The village of Lae Tong Ku lies to the south of Umphang down past Poeng Kloeng. Its home to the Karen Telakhon Rishi Sect, unique in Thailand, who worship a devine rishi who lives in the village amongst them. The sect eat only wild animal meat taken directly from the jungle & are distinguishable in wearing their long hair in topknots. Access to the village is extremely difficult even in the dry season. Given my time constraints & being the wet season, I was compelled to walk in to the village.

A (Karen) guide is ESSENTIAL for many reasons. The village lies in the World Heritage listed Thungyai Naresuan Wildlife Sactuary, the largest wildlife corridor in SE Asia, where access is prohibited without a difficult to obtain governmental authorisation; the Thai Army & the Border Patrol Police (BPP) will not be 'happy' either for you to enter the area without first getting their clearance also. The sect is extremely devout & any criticism of their beliefs or obstacles put in its way can meet with violence - as recently as the 1990's the sect was rumoured to have been behind the attack & killing of members of the BPP & forrestry officials trying to enforce hunting restrictions in the area. If that's not enough, tracks in the area are not 'clear' & the jungle is full of tigers, elephants, bears & poisonous snakes.

My research would indicate that Wachara, the owner of Tamilla GH in Chiang Khong, was probably the first 'outsider' to trek through the area. Christian Goodden holds he was the first farang in the area in the mid 1990's, yet when he tried to return in 2001/2002 he was prevented from doing so by the unstable & highly dangerous situation in the area generated by fighting between the Burmese & rebel ethnic armies. Futhermore his interpreter during his first visit had been murdered within Thailand on the paths Christian had taken supposedly by the Democratic Karen Burmese Army (DKBA). Wachara, an avid & experienced adventurer, reportedly found the trek 'hair-raising' & had often been struck with fear.
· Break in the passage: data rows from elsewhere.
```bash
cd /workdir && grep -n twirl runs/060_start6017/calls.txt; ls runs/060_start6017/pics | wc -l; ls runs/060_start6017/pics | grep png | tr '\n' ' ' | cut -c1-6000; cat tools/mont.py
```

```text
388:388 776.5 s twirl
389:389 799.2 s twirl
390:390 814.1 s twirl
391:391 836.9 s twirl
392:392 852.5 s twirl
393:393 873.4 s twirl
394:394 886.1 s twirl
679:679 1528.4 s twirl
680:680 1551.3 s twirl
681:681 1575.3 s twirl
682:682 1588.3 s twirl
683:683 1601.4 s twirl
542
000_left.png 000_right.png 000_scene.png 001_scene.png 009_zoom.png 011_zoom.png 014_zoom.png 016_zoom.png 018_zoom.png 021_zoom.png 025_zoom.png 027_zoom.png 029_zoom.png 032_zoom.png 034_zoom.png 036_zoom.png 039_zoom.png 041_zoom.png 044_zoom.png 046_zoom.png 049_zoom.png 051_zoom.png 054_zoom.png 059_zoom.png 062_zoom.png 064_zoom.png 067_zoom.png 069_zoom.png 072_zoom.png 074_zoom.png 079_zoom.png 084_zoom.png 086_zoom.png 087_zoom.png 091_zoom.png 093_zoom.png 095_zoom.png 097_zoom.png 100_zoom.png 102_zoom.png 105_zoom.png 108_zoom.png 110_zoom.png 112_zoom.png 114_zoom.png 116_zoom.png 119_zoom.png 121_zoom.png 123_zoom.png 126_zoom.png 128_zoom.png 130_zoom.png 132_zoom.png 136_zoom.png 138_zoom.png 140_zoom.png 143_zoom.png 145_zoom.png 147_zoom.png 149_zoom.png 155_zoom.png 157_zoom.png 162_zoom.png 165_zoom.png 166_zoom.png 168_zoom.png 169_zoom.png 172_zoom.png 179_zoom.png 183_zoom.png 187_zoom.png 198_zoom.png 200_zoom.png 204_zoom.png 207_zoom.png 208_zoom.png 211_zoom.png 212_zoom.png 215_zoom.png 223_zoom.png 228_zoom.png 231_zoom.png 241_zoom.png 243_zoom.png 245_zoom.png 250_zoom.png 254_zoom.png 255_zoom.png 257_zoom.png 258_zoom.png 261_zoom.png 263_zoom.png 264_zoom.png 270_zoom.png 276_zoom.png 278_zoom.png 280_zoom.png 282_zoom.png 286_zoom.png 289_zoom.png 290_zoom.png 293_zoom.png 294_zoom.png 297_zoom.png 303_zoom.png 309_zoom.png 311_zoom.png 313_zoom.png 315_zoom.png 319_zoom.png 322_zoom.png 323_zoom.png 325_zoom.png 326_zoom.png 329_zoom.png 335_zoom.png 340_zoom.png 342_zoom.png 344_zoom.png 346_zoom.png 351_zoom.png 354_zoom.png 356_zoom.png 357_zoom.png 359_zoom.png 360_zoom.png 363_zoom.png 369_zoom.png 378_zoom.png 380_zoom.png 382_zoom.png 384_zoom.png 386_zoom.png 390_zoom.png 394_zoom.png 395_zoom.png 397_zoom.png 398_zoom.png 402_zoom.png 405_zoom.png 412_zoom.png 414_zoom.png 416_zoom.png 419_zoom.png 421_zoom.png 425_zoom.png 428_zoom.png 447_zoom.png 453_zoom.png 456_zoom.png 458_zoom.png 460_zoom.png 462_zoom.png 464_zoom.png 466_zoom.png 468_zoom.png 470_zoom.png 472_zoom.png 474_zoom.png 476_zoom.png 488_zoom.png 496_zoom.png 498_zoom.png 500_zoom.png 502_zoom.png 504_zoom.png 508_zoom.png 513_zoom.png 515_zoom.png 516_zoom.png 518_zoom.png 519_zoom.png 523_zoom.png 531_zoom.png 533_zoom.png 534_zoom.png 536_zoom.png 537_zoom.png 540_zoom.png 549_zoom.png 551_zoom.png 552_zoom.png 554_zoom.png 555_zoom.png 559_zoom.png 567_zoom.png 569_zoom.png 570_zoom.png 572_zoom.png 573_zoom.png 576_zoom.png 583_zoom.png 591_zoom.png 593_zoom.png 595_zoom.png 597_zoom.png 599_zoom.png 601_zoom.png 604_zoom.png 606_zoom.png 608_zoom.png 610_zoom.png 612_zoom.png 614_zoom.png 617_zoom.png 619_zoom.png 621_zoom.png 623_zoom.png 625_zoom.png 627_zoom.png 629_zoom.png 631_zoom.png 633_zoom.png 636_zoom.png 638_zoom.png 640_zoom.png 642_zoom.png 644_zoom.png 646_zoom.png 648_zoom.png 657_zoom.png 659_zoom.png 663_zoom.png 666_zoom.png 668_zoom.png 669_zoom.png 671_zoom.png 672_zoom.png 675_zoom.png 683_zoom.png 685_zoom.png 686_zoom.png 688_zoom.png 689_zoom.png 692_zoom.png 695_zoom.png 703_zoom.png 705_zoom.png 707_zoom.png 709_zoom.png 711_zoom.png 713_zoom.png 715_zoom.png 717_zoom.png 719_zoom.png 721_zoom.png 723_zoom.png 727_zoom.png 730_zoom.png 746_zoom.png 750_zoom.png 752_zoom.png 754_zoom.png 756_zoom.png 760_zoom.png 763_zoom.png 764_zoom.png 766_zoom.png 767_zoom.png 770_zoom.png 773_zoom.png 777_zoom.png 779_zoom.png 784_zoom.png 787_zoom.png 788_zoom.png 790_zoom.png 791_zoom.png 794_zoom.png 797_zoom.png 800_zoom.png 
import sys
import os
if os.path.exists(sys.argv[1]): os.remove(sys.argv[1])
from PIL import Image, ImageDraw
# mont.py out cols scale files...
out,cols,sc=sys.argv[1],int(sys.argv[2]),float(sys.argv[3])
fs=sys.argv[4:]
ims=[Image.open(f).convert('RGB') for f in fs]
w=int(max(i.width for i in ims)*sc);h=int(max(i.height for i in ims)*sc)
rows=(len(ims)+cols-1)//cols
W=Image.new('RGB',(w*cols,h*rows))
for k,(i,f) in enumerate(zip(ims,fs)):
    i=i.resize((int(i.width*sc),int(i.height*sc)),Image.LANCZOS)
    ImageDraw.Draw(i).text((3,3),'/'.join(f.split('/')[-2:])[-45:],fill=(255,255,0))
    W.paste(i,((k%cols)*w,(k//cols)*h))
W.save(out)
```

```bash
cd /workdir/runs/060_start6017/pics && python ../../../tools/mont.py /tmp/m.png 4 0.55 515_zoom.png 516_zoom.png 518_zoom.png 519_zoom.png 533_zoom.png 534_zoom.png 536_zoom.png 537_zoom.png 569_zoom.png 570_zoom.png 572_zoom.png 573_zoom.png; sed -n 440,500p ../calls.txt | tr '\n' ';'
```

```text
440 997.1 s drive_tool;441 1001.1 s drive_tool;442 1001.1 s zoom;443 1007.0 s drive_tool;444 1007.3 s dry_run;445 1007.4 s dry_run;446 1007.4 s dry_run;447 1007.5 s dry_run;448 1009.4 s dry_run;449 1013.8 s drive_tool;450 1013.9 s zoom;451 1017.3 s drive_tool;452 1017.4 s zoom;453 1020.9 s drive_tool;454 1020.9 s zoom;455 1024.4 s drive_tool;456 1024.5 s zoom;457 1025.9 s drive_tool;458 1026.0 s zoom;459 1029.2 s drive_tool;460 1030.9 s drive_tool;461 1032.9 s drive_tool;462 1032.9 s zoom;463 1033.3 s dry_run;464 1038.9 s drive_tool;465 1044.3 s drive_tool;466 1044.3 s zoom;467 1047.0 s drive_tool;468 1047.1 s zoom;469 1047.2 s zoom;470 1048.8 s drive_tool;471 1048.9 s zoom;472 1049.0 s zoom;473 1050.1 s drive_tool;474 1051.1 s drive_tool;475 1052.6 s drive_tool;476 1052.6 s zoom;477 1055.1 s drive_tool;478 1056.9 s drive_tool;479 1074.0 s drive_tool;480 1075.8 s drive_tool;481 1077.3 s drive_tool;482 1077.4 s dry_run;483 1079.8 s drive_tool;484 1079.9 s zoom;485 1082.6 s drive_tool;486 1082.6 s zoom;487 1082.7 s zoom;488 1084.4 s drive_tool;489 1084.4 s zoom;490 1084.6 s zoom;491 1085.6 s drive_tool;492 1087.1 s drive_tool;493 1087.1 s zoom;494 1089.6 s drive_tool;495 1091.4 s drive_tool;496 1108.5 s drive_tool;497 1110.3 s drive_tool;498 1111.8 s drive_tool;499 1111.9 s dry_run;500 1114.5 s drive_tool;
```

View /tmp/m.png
A slightly different path exists today, but an unwary traveller could quickly find himself over the border in Burma; not a good position in which to find oneself in today's climate of war being waged there between the junta & ethnic rebel armies!

To be frank, ultimately the only way to proceed is to get access to a good guide & to just set off with total responsibility firmly on your own shoulders; this is not a trip where the normal bounds of preparation can be applied. The trek is an extremely arduous one of only 10kms yet which will take around 4 hours. Carry as little as possible - mosquito repellant, sun cream, water, betadine, diarrhoea tablets, toilet paper, torch.....&, remembering the tribes own diet, take some instant noodles!

Having just read Brian's useful & informative post - https://www.gt-rider.com/thailand-motorcycle-forum/showthread.php/38695-Sangkhlaburi-Guided-Tours - I have decided to add this to my Umphang post. In reality I had been in touch with Jack concerning my planned visit to Lae Tong Ku & the Telakhon Rishi sect. There was considerable heavy rain in the area at that time, just before I was due to head to Vietnam, making access by foot impossible. Undaunted Jack had organised with the village chief for me to be transported into the village by elephant! Problems with communications, rain & a lack of time meant that I never undertook the trip as planned. I post this piece of information though as a further recommendation for Jack & to show his determination to 'get the job done'.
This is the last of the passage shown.